Appearance
Observe the gestalt or overall appearance of the patient: whether they appear older or younger than the stated age, the presence of unique physical attributes (prosthetic leg), grooming and neatness, if s/he appears depressed or anxious, and apparent state of health (ill appearing).
Attitude
Observe the patient's attitudes, both exhibited, and expressed during the interview (particularly for cooperativeness). Other attitudes include angry, guarded, suspicious, attentive, seductive, playful, and obsequious.
Activity
Note the patient's motor activity: increased (hyperactivity, agitation), decreased, catatonic, and abnormal movements (tics, tremors). One also asks the patient to draw a simple figure, such as a clock set at a specific time or a square inside a circle, to assess visual–motor integrity.
Mood
Determine, primarily by inquiry, the patient's sustained, day-in and day-out, emotional feeling, for example, sad, happy, anxious, angry, depressed, detached, and irritable.
Affect
Primarily by observation note how the patient expresses her/his immediate emotional state. Is the patient fully and appropriately responsive to stimuli and circumstances or, are her or his responses flat or blunted (dulled emotional responsiveness), inappropriate (laughing when most would be serious), anhedonic (no enjoyment of anything), or labile?
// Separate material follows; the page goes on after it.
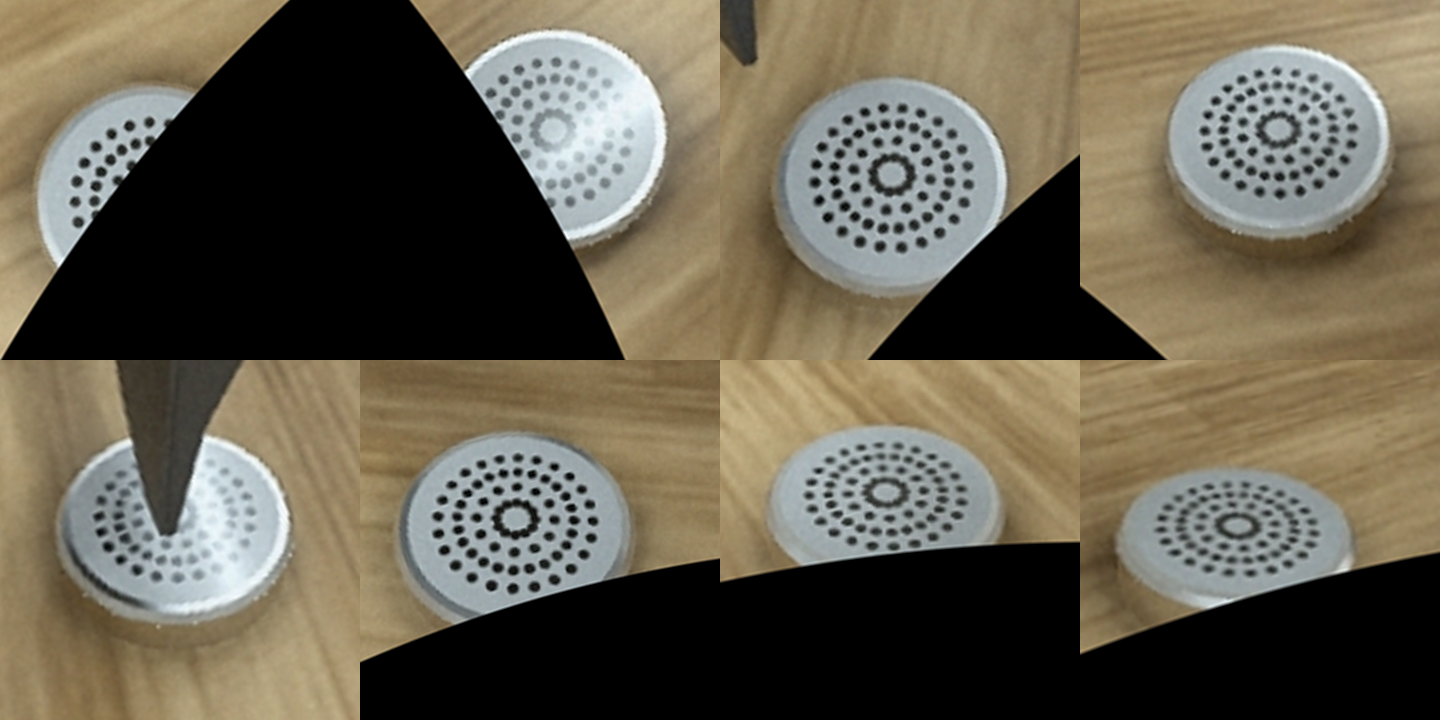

To combine mood and affect, the clinician might say, “The patient's mood was depressed and the affect blunted.”
Speech
Observe the following speech characteristics: normal, slowed, reduced, increased, pressured, mute, dysarthria, punning, rhyming.
Language
Observe the patient's use of language for the following characteristics: bizarre, distracting, colorful, word salad (incoherent mix of words and phrases seen in psychotic states), circumstantial, tangential, loosening of associations (connections that are difficult to follow), and neologisms (coining new words).
Thought content
Determine the presence or absence, via the patient's speech and language, of the following features of the patient's thought content: logical, incoherent, derailment, poverty of content, obsessive, delusional, paranoid. The clinician also notes the content of the thought, describing any delusions in detail.
Perceptions
About abnormal perceptions, typically hallucinations that may be visual, auditory, olfactory, or tactile. Hallucinations are abnormal sensory perceptions in the absence of a stimulus (voices coming from a picture on the wall) while illusions are misinterpretations of stimuli (belief that the doorbell ringing is someone speaking). Depersonalization is the perception that one's body is strange and unreal, as though apart from the patient. Derealization is a similar perception of unreality and estrangement of objects in the environment.
Judgment and insight
Determine if the patient is realistic or unrealistic about her or his problem and other issues. An apparent obliviousness of a serious problem is called “la belle indifference.”
Neuropsychiatric evaluation
Observe the patient's level of consciousness, for example, comatose, stuporous, drowsy, alert, hyperalert.
Carefully investigate attention and concentration by asking the patient to repeat a series of from three to eight digits (e.g., repeat the following: 8–1-6–3-9); having them subtract from 100 by 7 and continuing doing so with each answer, so-called “serial 7s” (e.g., 100 – 7 = 93; 93 – 7 = 86; and so on); spelling ...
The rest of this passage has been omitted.